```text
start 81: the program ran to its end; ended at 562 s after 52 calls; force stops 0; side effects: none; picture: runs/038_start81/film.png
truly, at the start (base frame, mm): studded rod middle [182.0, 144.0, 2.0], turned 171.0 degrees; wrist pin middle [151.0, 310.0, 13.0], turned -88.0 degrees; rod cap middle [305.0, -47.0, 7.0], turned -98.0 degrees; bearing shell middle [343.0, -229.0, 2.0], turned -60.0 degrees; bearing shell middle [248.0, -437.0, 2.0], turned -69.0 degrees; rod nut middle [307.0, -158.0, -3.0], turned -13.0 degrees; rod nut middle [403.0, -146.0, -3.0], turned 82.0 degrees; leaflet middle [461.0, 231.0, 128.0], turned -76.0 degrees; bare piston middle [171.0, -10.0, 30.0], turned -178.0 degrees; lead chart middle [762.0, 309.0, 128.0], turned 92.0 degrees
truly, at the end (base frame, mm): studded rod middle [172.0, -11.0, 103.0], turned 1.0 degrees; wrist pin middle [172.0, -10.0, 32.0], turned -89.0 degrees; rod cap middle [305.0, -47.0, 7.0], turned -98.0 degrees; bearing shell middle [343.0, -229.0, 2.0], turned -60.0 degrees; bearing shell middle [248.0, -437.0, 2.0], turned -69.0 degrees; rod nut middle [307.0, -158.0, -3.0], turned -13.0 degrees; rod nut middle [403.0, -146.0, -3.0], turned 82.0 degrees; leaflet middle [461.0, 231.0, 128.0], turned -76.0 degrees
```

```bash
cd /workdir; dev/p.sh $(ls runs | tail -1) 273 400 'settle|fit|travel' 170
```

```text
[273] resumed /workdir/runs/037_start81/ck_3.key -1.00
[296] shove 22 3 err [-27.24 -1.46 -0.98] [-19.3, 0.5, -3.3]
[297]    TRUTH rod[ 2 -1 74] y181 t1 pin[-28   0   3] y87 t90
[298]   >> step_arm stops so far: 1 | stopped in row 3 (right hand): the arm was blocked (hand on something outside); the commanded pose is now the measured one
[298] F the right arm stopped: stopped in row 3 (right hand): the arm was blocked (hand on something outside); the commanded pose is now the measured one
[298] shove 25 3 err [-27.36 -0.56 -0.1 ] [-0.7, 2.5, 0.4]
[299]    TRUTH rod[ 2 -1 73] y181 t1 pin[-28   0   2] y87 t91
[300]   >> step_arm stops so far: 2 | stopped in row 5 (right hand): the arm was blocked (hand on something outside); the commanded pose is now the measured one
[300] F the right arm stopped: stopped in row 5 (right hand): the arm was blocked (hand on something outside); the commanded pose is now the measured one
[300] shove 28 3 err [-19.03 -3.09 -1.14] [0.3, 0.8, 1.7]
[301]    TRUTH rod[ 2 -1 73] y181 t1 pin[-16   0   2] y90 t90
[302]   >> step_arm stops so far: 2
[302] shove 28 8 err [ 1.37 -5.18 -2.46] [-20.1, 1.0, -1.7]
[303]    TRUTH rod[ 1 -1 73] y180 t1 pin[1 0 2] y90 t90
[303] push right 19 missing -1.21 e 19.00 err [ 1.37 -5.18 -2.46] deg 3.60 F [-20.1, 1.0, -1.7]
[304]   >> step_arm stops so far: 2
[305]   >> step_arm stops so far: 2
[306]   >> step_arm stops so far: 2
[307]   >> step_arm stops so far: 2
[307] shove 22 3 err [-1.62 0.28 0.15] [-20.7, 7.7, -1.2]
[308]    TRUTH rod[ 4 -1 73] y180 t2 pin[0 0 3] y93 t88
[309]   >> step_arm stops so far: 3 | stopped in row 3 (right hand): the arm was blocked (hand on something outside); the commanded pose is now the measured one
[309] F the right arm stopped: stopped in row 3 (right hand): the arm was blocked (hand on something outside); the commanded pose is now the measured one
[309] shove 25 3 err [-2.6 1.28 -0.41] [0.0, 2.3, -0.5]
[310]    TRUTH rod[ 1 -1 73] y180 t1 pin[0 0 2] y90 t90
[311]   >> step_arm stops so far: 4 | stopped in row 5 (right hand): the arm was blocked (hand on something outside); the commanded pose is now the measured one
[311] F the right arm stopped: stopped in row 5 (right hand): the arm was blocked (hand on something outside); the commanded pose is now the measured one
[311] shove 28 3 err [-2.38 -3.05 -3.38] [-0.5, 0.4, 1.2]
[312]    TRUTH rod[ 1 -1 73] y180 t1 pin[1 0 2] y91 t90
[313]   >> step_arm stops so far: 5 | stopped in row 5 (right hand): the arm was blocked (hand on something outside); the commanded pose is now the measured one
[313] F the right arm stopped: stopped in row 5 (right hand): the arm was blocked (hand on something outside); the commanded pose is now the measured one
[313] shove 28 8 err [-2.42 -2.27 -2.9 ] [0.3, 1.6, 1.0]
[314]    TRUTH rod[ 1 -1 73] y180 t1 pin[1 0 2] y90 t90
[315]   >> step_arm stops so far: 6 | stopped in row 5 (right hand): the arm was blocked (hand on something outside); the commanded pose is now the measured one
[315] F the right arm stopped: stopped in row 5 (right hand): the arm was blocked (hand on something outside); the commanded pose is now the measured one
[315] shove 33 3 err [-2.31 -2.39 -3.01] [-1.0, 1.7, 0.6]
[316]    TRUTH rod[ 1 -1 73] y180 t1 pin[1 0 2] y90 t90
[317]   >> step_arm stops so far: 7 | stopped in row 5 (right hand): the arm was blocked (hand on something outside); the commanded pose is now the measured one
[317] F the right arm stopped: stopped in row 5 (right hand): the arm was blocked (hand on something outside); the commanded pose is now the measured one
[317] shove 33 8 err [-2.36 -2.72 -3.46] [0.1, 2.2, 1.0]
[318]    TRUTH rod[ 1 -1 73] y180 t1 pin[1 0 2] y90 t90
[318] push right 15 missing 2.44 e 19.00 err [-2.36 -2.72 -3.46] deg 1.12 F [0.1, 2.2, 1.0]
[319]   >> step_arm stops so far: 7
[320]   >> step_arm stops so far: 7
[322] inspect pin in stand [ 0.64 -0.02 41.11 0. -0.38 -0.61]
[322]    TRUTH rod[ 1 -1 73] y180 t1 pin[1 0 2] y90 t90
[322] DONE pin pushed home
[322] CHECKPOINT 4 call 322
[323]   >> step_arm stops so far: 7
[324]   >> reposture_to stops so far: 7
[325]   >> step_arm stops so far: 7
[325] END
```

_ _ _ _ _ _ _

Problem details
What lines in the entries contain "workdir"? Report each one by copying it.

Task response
cd /workdir; dev/p.sh $(ls runs | tail -1) 273 400 'settle|fit|travel' 170
[273] resumed /workdir/runs/037_start81/ck_3.key -1.00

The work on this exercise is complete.